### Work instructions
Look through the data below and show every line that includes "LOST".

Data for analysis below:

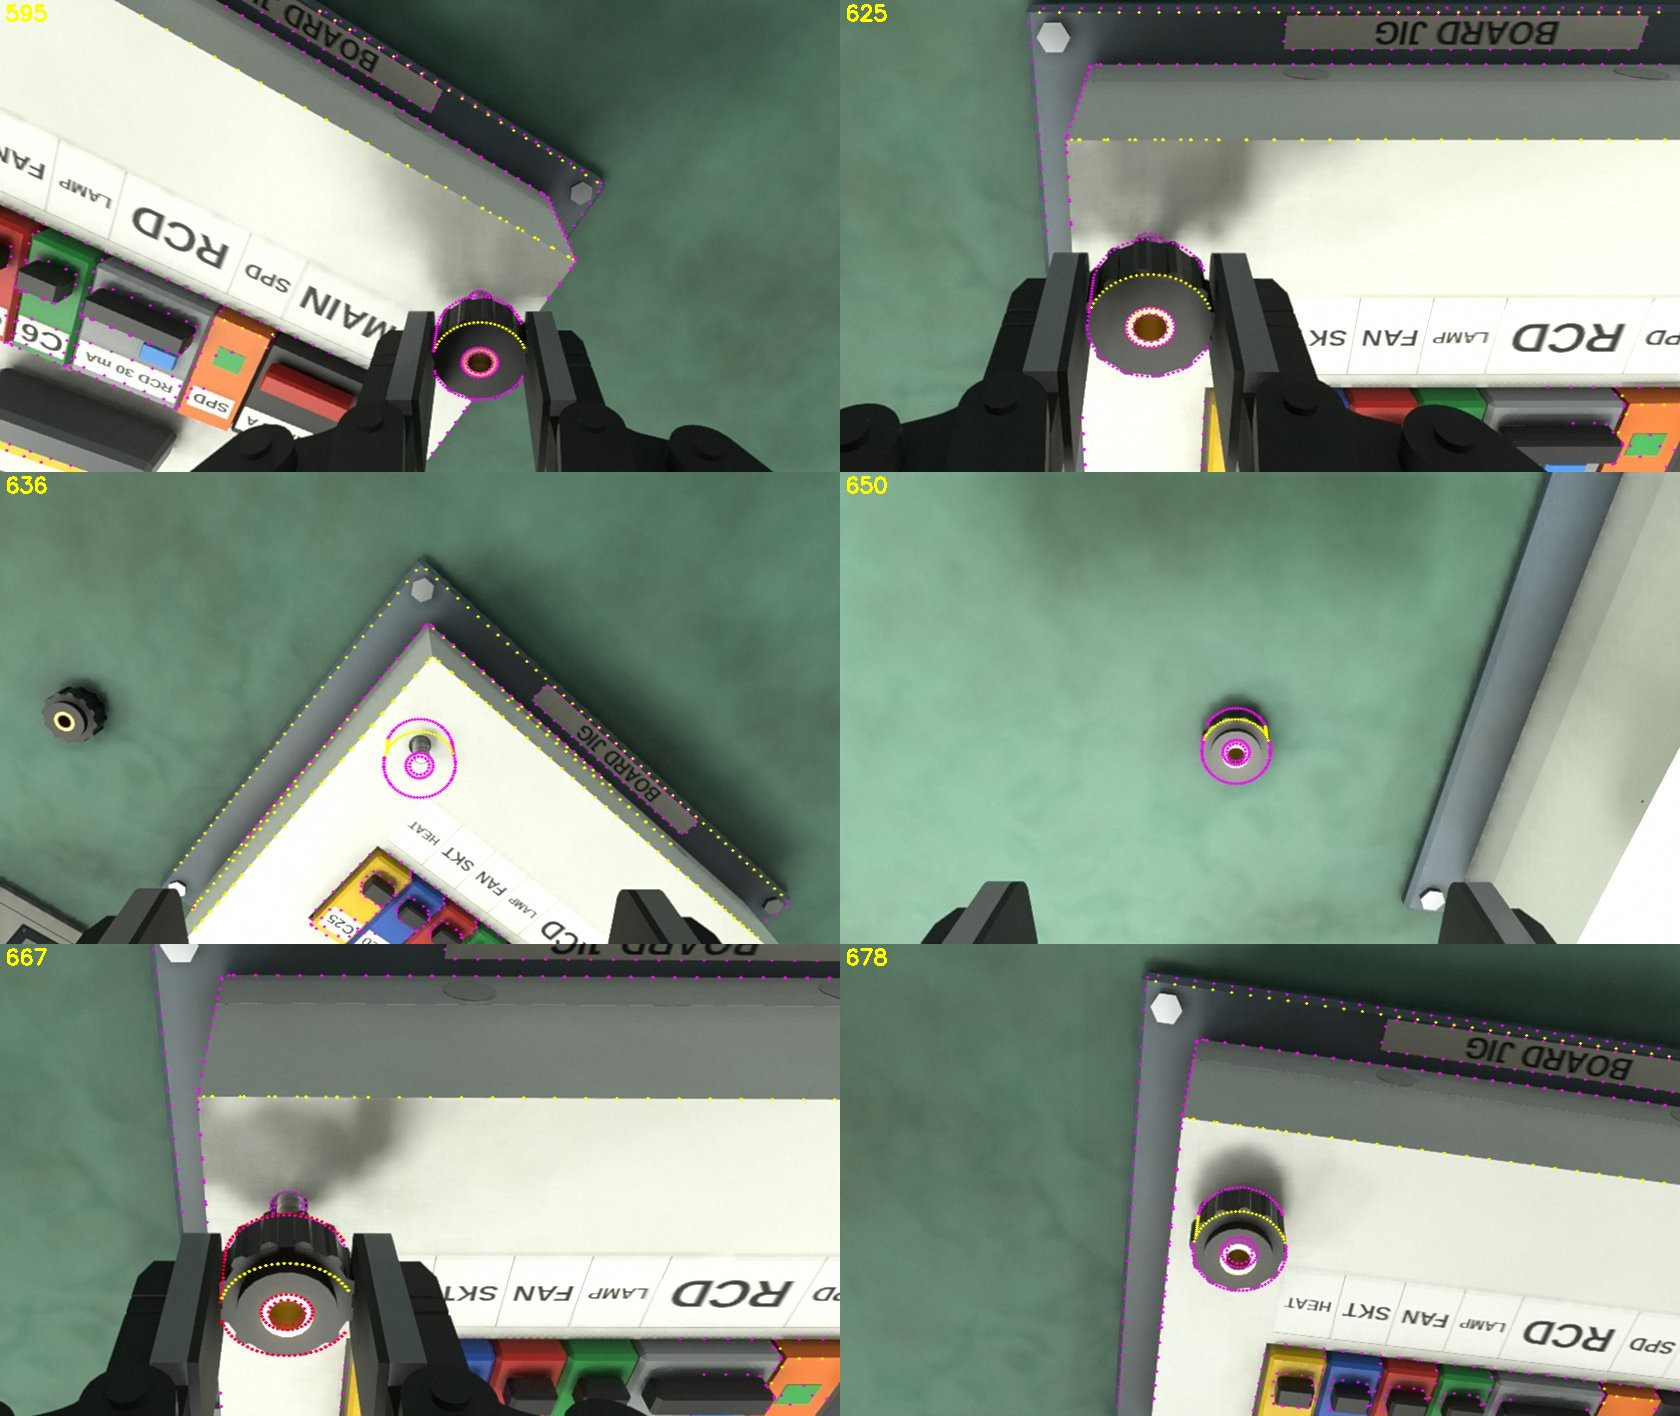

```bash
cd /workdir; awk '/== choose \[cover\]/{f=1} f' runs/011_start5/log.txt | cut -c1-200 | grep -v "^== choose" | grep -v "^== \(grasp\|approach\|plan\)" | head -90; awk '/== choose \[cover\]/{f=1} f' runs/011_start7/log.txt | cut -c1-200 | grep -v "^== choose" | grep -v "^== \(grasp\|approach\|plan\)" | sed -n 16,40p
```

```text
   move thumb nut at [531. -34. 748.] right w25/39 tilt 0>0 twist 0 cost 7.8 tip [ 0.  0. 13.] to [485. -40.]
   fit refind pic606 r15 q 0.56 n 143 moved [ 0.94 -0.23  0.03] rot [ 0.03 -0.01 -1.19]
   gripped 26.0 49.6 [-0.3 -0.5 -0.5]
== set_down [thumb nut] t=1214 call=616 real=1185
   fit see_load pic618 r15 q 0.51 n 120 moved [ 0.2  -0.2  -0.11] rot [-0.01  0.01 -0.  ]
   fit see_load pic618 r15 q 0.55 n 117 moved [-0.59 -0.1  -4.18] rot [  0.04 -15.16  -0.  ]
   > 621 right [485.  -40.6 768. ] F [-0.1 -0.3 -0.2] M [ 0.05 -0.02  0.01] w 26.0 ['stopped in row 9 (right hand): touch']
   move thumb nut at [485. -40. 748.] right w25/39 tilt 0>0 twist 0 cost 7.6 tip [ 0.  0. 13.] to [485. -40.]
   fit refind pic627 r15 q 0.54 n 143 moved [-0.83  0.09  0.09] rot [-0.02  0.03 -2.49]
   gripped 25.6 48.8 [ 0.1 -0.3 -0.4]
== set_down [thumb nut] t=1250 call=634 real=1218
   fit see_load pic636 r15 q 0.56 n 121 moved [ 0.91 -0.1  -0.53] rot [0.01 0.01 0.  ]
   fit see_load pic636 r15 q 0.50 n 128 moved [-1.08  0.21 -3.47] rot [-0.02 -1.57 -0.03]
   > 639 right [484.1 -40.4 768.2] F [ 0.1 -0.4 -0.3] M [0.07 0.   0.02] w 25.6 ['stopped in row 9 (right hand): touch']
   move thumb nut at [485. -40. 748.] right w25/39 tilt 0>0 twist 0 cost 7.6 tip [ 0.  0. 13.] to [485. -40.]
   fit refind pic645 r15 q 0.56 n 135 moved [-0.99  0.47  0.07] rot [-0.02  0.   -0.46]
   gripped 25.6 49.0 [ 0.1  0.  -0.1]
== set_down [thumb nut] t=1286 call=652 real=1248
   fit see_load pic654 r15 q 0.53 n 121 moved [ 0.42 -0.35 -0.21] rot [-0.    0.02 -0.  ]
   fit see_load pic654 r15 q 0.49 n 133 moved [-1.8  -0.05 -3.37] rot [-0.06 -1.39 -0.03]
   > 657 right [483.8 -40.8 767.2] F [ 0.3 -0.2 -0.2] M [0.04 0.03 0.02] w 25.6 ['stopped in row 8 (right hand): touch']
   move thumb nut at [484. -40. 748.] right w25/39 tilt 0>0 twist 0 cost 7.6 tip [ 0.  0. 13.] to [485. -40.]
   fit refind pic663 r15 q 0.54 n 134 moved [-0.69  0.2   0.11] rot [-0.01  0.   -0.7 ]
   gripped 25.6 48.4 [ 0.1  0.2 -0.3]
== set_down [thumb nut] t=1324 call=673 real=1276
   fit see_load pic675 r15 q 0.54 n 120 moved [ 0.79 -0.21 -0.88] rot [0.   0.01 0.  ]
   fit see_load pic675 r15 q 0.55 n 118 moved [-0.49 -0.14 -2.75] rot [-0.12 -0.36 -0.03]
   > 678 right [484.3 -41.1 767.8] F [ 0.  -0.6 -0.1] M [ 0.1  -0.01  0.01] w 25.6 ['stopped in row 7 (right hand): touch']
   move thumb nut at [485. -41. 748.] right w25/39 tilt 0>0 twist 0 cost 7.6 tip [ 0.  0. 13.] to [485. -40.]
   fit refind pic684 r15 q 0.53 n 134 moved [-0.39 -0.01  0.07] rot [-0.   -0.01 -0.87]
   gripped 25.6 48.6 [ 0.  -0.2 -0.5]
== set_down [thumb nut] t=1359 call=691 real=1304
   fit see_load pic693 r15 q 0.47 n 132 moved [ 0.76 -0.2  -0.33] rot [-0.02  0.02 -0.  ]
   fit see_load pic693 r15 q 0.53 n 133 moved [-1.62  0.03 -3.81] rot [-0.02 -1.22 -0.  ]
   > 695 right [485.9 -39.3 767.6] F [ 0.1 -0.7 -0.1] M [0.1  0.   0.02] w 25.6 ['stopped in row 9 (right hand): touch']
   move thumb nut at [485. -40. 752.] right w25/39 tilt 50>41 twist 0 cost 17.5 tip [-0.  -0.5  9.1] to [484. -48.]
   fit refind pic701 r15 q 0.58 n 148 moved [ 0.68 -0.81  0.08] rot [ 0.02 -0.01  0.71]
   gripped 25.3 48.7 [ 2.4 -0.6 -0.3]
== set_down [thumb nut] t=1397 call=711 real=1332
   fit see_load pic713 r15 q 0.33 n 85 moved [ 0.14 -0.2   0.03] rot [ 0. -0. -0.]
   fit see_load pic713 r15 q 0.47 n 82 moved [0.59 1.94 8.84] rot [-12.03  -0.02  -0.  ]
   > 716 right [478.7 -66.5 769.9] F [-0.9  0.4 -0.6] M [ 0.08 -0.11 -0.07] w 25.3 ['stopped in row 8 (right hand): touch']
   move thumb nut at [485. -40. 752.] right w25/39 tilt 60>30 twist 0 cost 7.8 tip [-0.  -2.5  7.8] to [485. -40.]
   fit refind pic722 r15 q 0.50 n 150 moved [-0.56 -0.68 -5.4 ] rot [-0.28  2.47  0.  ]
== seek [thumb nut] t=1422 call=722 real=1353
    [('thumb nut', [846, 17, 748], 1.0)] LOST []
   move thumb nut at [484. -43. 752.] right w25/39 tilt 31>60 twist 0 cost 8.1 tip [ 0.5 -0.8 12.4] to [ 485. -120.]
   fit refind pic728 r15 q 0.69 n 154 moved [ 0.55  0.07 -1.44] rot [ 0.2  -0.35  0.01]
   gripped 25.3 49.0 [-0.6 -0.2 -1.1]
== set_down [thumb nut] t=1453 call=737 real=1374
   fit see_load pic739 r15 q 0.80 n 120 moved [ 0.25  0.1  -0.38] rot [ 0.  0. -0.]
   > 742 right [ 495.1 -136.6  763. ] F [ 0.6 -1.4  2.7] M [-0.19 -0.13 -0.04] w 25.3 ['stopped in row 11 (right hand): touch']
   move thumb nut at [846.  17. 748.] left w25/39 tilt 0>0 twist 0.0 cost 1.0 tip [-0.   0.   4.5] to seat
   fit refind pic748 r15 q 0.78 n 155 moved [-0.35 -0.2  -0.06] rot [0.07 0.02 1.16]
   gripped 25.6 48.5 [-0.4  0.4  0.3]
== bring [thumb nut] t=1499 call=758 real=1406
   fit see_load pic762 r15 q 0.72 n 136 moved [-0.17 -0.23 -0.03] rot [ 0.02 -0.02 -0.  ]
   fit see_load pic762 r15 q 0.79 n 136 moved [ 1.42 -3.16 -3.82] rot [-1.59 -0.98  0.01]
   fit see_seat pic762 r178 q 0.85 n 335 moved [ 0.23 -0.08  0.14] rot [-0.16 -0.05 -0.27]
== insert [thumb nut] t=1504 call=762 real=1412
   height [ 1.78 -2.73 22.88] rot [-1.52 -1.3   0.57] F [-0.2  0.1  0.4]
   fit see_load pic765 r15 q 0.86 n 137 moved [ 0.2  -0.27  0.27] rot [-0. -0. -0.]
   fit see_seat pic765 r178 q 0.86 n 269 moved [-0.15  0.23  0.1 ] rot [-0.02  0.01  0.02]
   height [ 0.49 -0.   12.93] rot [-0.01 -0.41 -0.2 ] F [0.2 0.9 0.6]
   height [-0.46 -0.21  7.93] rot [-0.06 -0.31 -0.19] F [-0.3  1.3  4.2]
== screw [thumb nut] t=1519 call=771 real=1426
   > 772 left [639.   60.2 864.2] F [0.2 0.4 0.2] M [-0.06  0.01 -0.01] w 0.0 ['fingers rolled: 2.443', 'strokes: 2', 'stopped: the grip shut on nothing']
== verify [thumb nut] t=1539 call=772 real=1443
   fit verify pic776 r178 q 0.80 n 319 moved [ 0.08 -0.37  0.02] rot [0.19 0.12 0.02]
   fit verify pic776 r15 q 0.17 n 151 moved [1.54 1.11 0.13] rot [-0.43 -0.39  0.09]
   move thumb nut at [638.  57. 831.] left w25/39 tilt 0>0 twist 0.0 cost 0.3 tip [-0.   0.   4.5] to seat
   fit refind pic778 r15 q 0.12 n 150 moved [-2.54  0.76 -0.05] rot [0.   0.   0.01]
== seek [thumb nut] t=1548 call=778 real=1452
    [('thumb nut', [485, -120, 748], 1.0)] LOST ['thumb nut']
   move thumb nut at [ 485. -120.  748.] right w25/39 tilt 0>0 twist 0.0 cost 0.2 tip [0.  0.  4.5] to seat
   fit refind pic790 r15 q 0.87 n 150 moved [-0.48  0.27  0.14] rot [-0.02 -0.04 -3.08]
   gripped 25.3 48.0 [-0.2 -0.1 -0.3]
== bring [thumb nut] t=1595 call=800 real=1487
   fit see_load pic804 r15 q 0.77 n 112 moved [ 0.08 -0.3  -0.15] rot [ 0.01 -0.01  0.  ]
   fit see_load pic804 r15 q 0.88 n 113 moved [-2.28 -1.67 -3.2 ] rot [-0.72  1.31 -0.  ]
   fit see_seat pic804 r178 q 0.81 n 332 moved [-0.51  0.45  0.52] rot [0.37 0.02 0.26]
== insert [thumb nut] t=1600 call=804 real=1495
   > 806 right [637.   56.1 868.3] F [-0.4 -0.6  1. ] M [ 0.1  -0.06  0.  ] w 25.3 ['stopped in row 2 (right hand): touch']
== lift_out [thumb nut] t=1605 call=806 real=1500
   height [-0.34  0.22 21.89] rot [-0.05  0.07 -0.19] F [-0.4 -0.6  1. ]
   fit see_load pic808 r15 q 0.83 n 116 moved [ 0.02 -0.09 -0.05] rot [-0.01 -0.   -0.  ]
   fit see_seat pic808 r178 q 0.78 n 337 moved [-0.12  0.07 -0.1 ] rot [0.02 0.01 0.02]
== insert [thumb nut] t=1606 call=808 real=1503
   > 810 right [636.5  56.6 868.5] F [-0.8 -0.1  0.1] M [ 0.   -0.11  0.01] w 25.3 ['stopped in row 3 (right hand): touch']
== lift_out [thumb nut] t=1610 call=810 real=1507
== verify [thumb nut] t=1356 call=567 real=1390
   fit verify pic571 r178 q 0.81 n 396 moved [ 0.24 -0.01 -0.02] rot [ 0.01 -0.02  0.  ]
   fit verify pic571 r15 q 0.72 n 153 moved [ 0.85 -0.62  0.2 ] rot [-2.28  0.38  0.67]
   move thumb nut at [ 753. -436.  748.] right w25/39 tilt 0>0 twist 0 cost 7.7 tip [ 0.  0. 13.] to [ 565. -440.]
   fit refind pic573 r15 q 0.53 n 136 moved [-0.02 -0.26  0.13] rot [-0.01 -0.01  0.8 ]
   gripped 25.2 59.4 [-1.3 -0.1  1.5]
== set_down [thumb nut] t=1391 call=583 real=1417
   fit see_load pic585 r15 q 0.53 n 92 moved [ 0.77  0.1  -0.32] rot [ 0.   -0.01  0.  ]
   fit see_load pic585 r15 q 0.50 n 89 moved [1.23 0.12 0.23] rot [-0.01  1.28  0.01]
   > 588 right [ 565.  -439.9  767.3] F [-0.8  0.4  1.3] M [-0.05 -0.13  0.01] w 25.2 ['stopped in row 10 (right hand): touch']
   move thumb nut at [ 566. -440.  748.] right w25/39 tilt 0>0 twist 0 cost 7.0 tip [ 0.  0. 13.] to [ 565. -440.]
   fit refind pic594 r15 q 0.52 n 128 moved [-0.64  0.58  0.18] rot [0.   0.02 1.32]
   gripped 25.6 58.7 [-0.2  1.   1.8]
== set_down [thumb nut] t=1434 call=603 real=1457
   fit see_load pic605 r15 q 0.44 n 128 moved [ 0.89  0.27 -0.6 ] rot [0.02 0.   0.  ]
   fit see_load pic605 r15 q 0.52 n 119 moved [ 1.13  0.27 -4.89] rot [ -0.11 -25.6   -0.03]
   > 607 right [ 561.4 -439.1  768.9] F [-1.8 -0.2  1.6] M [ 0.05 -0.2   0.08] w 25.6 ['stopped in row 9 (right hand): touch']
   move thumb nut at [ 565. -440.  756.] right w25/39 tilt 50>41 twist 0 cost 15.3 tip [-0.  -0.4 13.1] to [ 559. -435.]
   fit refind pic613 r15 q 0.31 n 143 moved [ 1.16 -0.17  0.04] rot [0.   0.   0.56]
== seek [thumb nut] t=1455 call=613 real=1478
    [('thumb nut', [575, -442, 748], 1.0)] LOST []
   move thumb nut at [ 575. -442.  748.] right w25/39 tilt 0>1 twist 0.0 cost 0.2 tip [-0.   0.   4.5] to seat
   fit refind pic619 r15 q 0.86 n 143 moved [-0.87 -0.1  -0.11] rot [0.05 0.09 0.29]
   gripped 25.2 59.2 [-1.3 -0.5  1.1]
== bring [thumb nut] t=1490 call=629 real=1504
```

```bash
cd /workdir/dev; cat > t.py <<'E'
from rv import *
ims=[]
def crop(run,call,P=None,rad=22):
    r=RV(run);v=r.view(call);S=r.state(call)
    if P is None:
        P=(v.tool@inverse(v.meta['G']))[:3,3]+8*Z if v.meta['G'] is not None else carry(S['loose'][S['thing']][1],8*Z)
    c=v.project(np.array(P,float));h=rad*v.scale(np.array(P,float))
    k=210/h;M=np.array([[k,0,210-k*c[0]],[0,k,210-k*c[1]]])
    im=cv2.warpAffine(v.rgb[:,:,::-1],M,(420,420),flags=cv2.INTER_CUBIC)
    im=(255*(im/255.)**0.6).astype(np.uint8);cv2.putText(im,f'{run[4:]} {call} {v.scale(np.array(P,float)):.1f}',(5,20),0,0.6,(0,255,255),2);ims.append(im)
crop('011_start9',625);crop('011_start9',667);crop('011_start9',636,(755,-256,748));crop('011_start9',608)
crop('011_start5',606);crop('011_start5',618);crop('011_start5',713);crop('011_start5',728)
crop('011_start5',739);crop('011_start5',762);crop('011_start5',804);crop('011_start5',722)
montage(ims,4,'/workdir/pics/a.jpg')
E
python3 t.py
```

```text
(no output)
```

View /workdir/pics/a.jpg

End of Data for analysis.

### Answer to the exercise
    [('thumb nut', [846, 17, 748], 1.0)] LOST []
    [('thumb nut', [485, -120, 748], 1.0)] LOST ['thumb nut']
    [('thumb nut', [575, -442, 748], 1.0)] LOST []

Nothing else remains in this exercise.